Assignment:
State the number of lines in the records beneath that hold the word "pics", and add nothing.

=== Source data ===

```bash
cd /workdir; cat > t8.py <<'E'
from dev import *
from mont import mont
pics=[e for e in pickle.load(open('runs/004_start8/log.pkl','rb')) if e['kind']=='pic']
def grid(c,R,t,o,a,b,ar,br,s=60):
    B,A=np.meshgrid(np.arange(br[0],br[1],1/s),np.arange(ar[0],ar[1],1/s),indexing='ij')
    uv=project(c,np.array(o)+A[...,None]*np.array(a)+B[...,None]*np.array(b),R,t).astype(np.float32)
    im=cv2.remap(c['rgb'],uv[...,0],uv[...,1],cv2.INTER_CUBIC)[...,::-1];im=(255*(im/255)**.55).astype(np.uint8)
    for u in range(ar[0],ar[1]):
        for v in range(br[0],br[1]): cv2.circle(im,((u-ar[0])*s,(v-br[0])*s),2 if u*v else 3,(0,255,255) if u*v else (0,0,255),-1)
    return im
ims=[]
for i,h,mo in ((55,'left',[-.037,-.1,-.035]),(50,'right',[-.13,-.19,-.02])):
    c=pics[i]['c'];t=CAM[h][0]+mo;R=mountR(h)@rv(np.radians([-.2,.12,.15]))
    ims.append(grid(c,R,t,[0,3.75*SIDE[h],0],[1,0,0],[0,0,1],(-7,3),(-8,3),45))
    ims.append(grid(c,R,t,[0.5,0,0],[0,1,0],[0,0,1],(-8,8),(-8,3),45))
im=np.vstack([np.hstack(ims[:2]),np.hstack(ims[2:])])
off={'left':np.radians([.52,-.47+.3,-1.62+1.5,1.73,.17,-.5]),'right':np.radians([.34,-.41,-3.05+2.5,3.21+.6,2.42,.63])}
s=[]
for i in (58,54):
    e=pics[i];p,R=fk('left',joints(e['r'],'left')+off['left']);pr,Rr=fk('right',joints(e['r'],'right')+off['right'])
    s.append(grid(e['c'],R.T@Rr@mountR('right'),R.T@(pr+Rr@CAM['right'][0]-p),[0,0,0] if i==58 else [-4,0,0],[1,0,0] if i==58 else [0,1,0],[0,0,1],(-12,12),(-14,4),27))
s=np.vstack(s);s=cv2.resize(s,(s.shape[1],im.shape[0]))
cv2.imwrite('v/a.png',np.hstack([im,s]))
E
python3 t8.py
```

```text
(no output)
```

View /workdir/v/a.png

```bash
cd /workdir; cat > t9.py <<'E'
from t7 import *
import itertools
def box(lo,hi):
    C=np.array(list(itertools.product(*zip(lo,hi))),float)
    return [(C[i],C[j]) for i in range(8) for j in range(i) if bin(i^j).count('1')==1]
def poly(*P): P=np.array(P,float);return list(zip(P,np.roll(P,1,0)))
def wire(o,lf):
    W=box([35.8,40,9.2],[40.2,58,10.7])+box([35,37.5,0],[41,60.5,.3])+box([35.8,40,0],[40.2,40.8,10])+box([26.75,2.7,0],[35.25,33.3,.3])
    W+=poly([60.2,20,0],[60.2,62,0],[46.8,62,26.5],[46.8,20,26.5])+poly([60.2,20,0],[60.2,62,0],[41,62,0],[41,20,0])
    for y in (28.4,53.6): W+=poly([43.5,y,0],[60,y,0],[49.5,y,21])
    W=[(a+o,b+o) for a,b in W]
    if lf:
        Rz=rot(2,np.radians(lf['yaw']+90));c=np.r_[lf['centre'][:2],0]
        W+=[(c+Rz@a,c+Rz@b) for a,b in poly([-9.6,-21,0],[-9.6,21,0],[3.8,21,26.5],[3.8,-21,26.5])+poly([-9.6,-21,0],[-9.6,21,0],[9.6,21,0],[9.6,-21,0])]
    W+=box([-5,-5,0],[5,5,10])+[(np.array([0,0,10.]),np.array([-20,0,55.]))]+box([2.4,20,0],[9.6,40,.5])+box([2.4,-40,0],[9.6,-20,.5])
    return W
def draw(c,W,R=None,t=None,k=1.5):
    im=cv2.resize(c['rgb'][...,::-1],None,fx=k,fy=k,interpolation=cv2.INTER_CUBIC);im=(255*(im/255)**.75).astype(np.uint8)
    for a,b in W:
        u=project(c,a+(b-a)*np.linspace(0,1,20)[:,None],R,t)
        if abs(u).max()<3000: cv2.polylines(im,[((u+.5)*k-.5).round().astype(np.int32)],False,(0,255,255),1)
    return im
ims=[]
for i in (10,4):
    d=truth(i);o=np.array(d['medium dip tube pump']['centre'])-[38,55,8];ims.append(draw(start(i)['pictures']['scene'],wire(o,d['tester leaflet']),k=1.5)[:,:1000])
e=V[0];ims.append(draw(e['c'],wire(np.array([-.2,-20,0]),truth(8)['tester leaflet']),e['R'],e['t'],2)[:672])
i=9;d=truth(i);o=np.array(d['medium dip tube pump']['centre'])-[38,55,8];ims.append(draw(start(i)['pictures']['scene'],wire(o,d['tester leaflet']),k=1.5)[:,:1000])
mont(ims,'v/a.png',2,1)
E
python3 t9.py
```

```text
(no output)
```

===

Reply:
3